Теперь, когда мы населили этот мир персонажами и ощутили его гнетущую атмосферу, давайте попробуем нащупать пульс времени, бьющийся в основе этого произведения. «Записки сумасшедшего» были опубликованы в 1918 году в журнале «Новая молодежь» и стали настоящим ударом грома среди ясного неба для китайского общества, переживавшего мучительный процесс слома старого и рождения нового . Это был период «Движения за новую культуру», когда передовая интеллигенция Китая начала открыто и яростно критиковать конфуцианство, видя в нем главный тормоз на пути модернизации страны. Лу Синь, врач по образованию, обратился к литературе именно потому, что видел: болезнь его народа — не физическая, а духовная, и лечить ее скальпелем невозможно. И он написал рассказ, который стал не просто художественным текстом, а идеологическим манифестом. Метафора каннибализма была выбрана им не для эпатажа, а как наиболее точный и шокирующий образ для описания сути конфуцианской этики, которая, по его мнению, на протяжении четырех тысяч лет оправдывала подавление личности, социальную иерархию, ханжество и, в конечном счете, духовное и физическое уничтожение человека человеком .
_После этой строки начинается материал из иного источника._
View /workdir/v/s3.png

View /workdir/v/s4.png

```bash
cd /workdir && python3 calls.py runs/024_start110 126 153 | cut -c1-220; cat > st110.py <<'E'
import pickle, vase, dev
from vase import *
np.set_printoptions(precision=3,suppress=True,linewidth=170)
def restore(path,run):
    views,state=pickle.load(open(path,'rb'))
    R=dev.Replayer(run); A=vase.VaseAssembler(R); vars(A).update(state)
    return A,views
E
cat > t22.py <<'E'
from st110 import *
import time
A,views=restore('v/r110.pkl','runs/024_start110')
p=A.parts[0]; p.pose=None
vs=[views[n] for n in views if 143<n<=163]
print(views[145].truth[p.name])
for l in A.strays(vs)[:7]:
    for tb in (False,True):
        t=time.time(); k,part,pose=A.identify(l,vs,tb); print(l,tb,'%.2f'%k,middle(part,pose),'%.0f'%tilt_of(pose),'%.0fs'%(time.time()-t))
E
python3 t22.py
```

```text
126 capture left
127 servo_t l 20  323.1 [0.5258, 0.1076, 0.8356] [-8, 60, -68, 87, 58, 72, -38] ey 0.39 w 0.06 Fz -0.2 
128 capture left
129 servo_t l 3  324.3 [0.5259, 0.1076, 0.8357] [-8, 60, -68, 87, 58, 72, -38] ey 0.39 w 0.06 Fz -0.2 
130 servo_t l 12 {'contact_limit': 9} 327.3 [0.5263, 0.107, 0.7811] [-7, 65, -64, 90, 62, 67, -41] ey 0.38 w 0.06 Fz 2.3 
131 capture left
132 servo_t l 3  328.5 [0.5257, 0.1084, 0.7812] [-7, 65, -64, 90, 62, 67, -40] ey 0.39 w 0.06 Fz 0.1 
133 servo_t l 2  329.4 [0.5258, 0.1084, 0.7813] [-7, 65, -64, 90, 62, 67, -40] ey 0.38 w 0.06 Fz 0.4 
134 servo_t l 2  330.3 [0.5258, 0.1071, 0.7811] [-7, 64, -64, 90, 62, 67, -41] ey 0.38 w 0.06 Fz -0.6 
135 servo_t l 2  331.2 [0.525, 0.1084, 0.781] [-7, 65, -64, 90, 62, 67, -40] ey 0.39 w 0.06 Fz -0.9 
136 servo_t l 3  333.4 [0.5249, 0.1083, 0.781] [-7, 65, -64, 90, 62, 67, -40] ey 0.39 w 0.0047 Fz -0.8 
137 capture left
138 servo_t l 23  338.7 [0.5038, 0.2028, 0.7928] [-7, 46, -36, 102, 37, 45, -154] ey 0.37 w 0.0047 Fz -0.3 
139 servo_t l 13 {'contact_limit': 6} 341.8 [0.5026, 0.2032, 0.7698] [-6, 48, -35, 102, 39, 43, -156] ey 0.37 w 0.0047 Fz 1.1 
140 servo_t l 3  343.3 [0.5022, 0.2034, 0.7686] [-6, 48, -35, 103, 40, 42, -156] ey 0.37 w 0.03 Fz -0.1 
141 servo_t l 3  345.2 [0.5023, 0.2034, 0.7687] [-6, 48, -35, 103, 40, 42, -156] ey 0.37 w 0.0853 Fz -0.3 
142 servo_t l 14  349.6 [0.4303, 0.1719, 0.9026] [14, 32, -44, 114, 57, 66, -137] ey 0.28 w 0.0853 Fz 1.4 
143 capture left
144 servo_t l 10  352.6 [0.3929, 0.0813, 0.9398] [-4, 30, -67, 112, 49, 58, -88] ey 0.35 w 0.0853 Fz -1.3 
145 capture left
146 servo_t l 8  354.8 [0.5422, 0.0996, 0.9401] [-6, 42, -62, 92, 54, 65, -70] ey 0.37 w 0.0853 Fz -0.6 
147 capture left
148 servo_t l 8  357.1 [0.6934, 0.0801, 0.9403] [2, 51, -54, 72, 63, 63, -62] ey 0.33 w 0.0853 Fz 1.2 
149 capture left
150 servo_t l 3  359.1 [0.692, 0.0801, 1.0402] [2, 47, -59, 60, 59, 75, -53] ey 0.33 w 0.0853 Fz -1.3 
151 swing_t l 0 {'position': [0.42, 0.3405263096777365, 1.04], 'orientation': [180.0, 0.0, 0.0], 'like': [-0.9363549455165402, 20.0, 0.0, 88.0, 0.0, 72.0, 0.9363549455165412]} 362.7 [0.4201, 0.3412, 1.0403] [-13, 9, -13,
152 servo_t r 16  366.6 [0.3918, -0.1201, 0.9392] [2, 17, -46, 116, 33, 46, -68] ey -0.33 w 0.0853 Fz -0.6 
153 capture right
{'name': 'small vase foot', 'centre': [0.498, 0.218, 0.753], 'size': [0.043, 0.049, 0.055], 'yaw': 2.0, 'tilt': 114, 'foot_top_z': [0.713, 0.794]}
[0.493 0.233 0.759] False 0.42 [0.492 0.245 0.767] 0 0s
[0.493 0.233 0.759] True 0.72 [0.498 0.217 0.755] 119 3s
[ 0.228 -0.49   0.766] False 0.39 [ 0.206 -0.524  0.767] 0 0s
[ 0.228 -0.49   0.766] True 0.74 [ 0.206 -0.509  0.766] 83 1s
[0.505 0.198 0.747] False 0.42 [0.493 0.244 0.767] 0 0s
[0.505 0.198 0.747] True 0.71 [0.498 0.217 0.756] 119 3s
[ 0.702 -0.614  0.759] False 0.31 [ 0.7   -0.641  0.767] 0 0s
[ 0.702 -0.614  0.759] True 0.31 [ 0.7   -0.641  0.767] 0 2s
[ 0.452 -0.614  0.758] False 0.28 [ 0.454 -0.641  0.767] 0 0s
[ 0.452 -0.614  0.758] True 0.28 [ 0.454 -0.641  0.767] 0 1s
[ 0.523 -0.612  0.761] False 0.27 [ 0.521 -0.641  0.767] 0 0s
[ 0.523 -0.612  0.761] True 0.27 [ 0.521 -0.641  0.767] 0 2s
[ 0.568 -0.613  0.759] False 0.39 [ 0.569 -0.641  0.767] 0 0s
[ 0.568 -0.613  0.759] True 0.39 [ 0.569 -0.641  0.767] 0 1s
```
Форма дневника сумасшедшего здесь не случайна. Вслед за Гоголем, чей одноименный рассказ вдохновил Лу Синя, китайский писатель использует фигуру безумца, чтобы показать правду, которую «нормальные» люди видеть не в состоянии или не хотят . Но если у Гоголя безумие Поприщина — это трагедия «маленького человека», задавленного социальной несправедливостью, то у Лу Синя безумие его героя — это трагедия пророка. Его мания — это гиперболизированная, доведенная до абсурда способность к критическому мышлению. В мире, где людоедство стало нормой, единственный, кто отказывается его принимать, неизбежно будет объявлен сумасшедшим. Лу Синь переворачивает привычные представления о норме и патологии. Его «сумасшедший» — это на самом деле первый «настоящий человек», который попытался вырваться из порочного круга традиции . Его трагедия в том, что он проснулся в мире, который все еще спит и видит кошмары, принимая их за реальность. Его одиночество абсолютно, потому что он — единственный, кто видит сон наяву. И язык его дневника — живой, разговорный байхуа — это тоже оружие. Он противопоставлен мертвому, чиновничьему вэньяню предисловия, символизируя новую, искреннюю, хоть и «безумную» речь, прорывающуюся сквозь омертвевшие формы старого мира .

И вот, пройдя этим лабиринтом лунного света и кромешной тьмы, вглядевшись в лица братьев, докторов, детей и прохожих, ощутив, как сжимаются стены дома и как хихикают между строк древние книги, мы подходим к той черте, за которой любые слова пересказа становятся лишними. Мы не скажем, чем закончился этот дневник. Мы не расскажем, было ли последнее прозрение героя самым страшным или самым освобождающим. Мы лишь знаем, что он оставил нам не просто историю своей болезни. Он оставил нам зеркало, в которое страшно, но необходимо смотреть. Зеркало, в котором отражается не только Китай начала XX века, но и любое общество, где «так повелось испокон веков» становится универсальным оправданием для любой несправедливости. Путеводитель завершен. Лабиринт остается открытым. И теперь только вы сами сможете пройти по нему до конца, услышать последние слова того, кого сочли безумцем, и решить для себя: был ли он действительно болен, или же его болезнью было лишь то, что он единственный выздоровел, заглянув в бездну, которую остальные предпочли не замечать.